Martin Scorsese at Fuller Seminary’s Brehm Center

Academy Award winning director Martin Scorsese spoke at Fuller Seminary recently after a private screening of his new film Silence, the formidable saga of Jesuit missionaries in 17th-century Japan based on the novel by Shusaku Endo.

At the screening, Scorsese reflected on his years-long struggle to make the film and its impact on his Christian faith.

“Where do I go to find the meaning of existence and the meaning of life? For me, it’s Christianity,” Scorsese told Brehm Center Director Mako Fujimura (who served as a consultant to the film) and Kutter Callaway, an asst. professor of theology and culture at Fuller.

Without the love and compassion inherent in Christianity, there is little hope for humanity, he said. “This is the real saving grace of our world, of our species, really,” he declared.

Scorsese has been thinking about the book and the film project since 1989. “Reading over the last 20 years I’ve found authors apologizing for a Christian attitude, another one saying, ‘This seems disturbingly Christian.’”

“Is that getting into the politics of it, or does it mean that compassion and love for each other is wrong? What is going to happen if we don’t have that? The species is over,” he said.

left to right: Brehm Center Director Mako Fujimura (who served as a consultant to the film), Martin Scorsese, and Assistant Professor of Theology and Culture Kutter Callaway.

Many years ago, as a student at Cardinal Hayes High School in the Bronx , Scorsese’s admiration for a young priest caused him to seriously consider entering the priesthood, but that gave way to a passion for cinema.

“If you haven’t given your life to the calling, if one is not clergy, how does one express and live a true Christian life?
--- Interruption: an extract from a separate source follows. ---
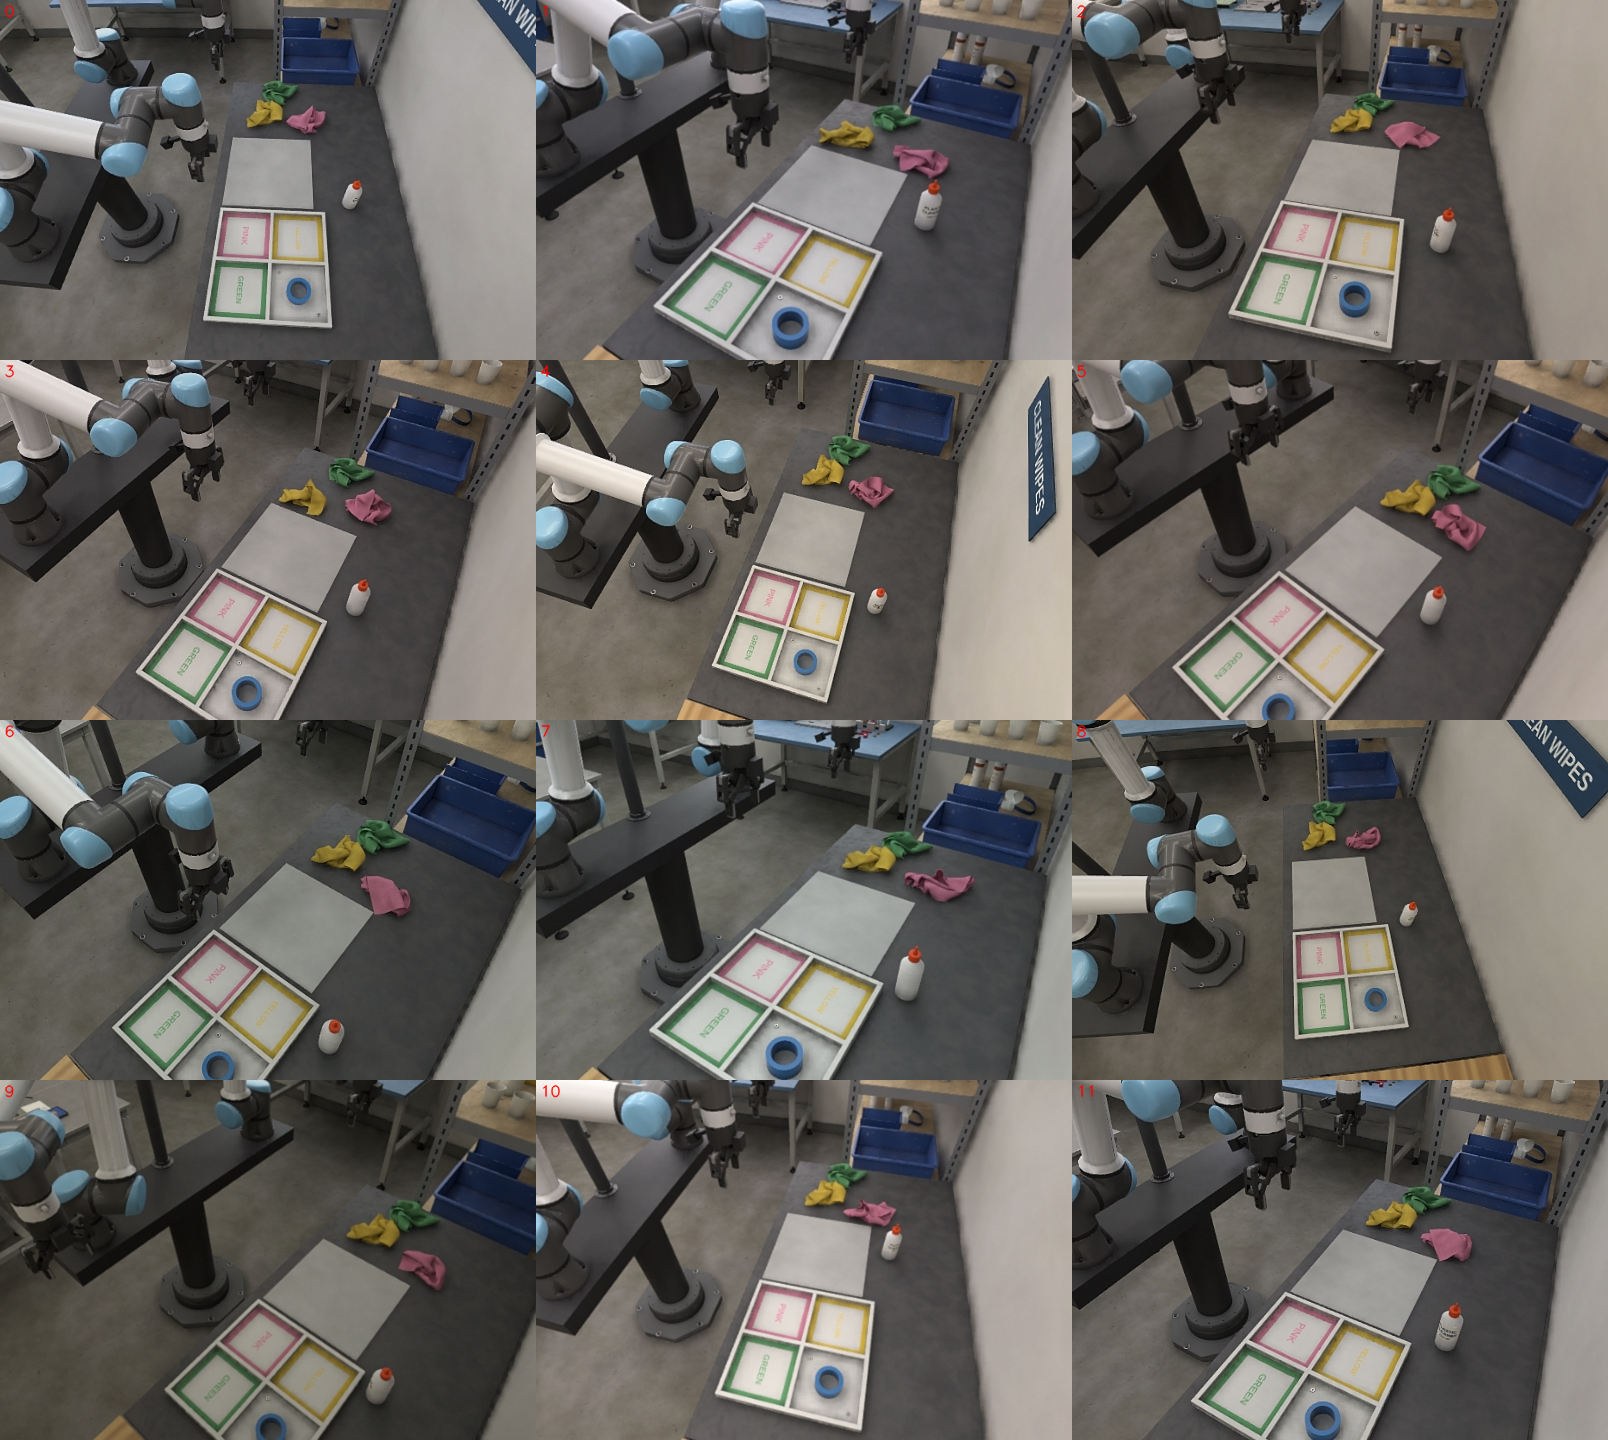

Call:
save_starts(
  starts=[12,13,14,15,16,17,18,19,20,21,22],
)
How does one live out Christianity in daily life? How does one do it?” he asked.

Scorsese says faith should flow into every aspect of life. “We don’t make religion something that’s foreign, separate from life, that’s the key,” he noted.

“I felt the idea of Christianity had to be reinvented in cinema to make it accessible to the young generation.” He said he struggled, however, to know how to handle the voice of Jesus in the film Silence.

“What do we have to do to make Christianity real, to realize it? How do we behave? What do we do? What do we say? We make mistakes but then we move back. For me, it starts on the foot soldier level. It starts with you individually. It could be with your wife or your kids, good, if you can work that out.”

Scorsese struggles at times with some of the historical reproaches leveled against the faith. “For me it is weathering all the criticisms that have come up over the centuries about Christianity. Weathering that negative, combative spirit that has been around for many years, weathering it so we protect that kernel of faith within ourselves.”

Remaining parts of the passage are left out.